A Draft Card Solidifies the Identity of King Solomon Hill.
King Solomon Hill was a skilled blues guitar player who sang in a falsetto voice, accompanied by slide guitar, where a meat bone was used as a slide. Hill recorded 6 sides in 1932, only four of which have ever been found by collectors.
Why is he so important? many researchers, collectors, and scholars think Hill is equally as talented as Willie Brown, Charlie Patton, or even Robert Johnson. Yet, for the most part, his true identity has remained a mystery, and a debate has raged on since the 1960’s with different opinions as to who this man actually was.
As early as 1959, Sam Charters, in his book ” Country Blues” had identified King Solomon Hill as Big Joe WIlliams. By the mid-1960s, that suggestion seemed erroneous to a new era of scholars and researchers, among them, Gayle Dean Wardlow. The mystery began to unravel when Stephen Calt informed Wardlow he heard mention of the town of Minden in the recording of “Gone Dead Train”, a Hill release. This peaked Wardlow’s interest, and the investigation begun.
After traveling to Minden, Wardlow began to ask residents about a King Solomon Hill. The residents, of course, had never heard of him. But once Wardlow began playing his music for the people, several of them identified the singer as a man named Joe Holmes, from Sibley, LA. Naturally, Wardlow followed the lead. Sibley, a small town of only 500 residents, sits about 30 miles from Shreveport. Once Wardlow began poking around there, again playing Hill’s recordings for the older people of the town, he got more of the same – “Never heard of no King Solomon Hill, but that sho’ ’nuff sounds like Joe Holmes.” Further investigation lead Wardlow to Roberta Allums, a woman who for 31 years had lived as husband and wife with Joe Holmes.
Joe Holmes was a native of south Mississippi, born near McComb in 1897. He followed his older brother to northern Louisiana in 1915, where he married Allums three years later. They had one child together, Essie, born in 1918, who at last account lives in Chicago. Holmes would soon grow restless, and returned to McComb in 1920. It was here, in Burgarland, the black section of McComb, that Holmes would meet Salty Dog Sam. Later, in Minden, Holmes would have a chance encounter with Blind Lemon Jefferson. They played together and hung out for tow months, before Jefferson parted ways. by the 1940s, Holmes was still playing music, but was drinking heavily. In 1949, Holmes fell ill. Holmes, being only 5 feet 3 inches, weighing in at 130 pounds, and a constant smoker, died three days later.
So how do we know that Joe Holmes is in fact King Solomon Hill? Here’s what Wardlow found out.
– Although Big Joe Williams was identified as King Solomon Hill by Sam Charters (who claimed Williams claimed the recording as as his), Williams said “words were put in my mouth” and that he was in fact not Hill.

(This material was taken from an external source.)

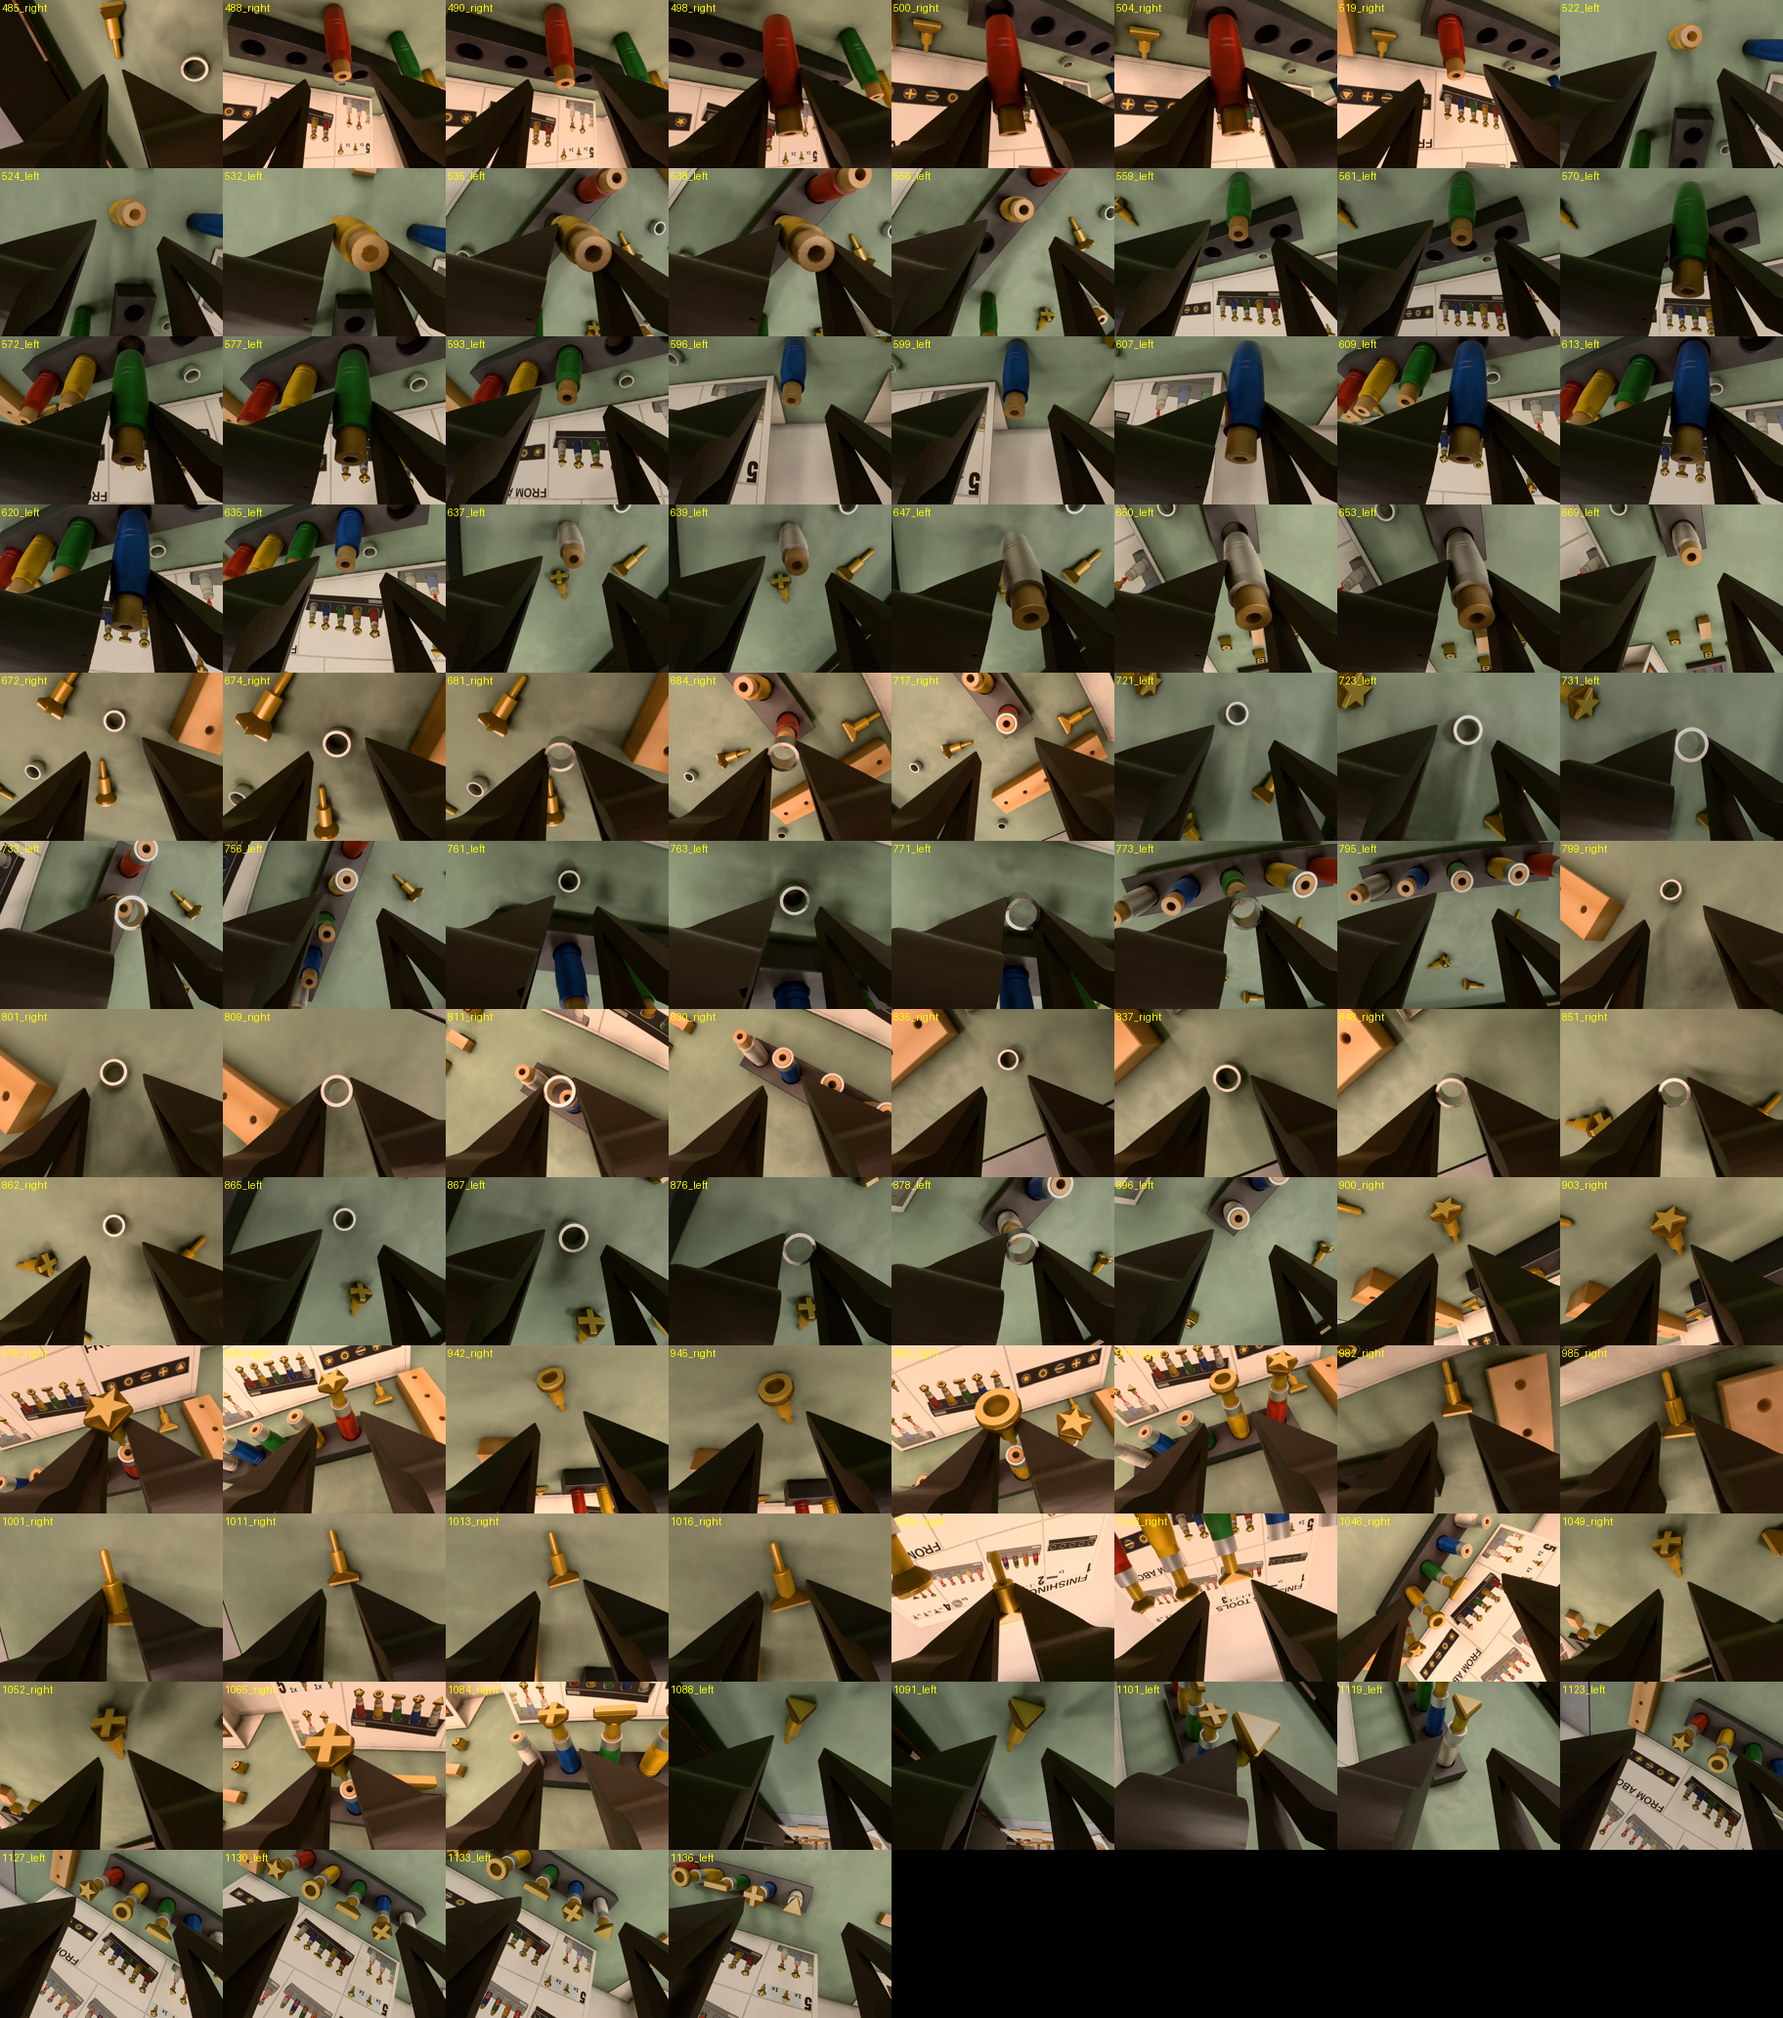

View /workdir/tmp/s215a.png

– The name King Solomon Hill was thought by many to be a biblical reference. However, Wardlow tracked down E.B. Wall, a retired postal worker who remembers a town called King Solomon Hill that was on his postal route (it sits by Yellow Pine). There is even a King Solomon’s Hill Baptist Church. The town is now called Salt Works by the newer residents.
– Another witness, from Yellow Pine named John Willis, claimed he used to play guitar with Joe Holmes. Willis was able to identify the King Solomon Hill recordings as being Joe Holmes.
With all of this information, other researchers, most notably David Evans, still disputes the identity of King Solomon Hill. Though he has never released his theory on who the man actually is, on of the biggest disputes has been the fact that other than the postal worker, no one has been able to document Holmes’s existence, let alone that he was from Sibley, etc. No document has ever turned up showing the world that Joe Holmes is even real – he never recorded under that name, no death certificate was ever found, no other documentation exists. Until now.
Below is Joe Holmes’s Draft Card (click to enlarge). This, coupled with Wardlow’s previous research, solidifies Joe Holmes’s existence, but fits with the timeline. The card shows his address as Pointe Coupee, LA (you can see it on a map here). This town is in northern LA, where Joe Holes/King Solomon Hill lived in 1918 (the date the card was filled out). This is proven by the birth of his daughter, which happened while living here. His birth date year is also verified, but now we know the day – July 18th. We also have his original signature, as the card reads “his mark”, indicating Joe Holmes signed the card himself.
With this new information, coupled with Wardlow’s research, we now know Joe Holmes did exist. We also know his timeline fits with that of King Solomon Hill. Joe Holmes deserves the credit of the infamous guitar hero King Solomon Hill.
So where did the name King Solomon Hill come from? As we know, record companies would often change the name of performers to help sell records. King Solomon Hill, the town Joe Holmes was from, has a better ring to it than just plain old Joe Holmes. I mean, if they recorded Patton under different aliases, what is to stop them from doing it to others?
To this date, no Death Certificate has ever been found.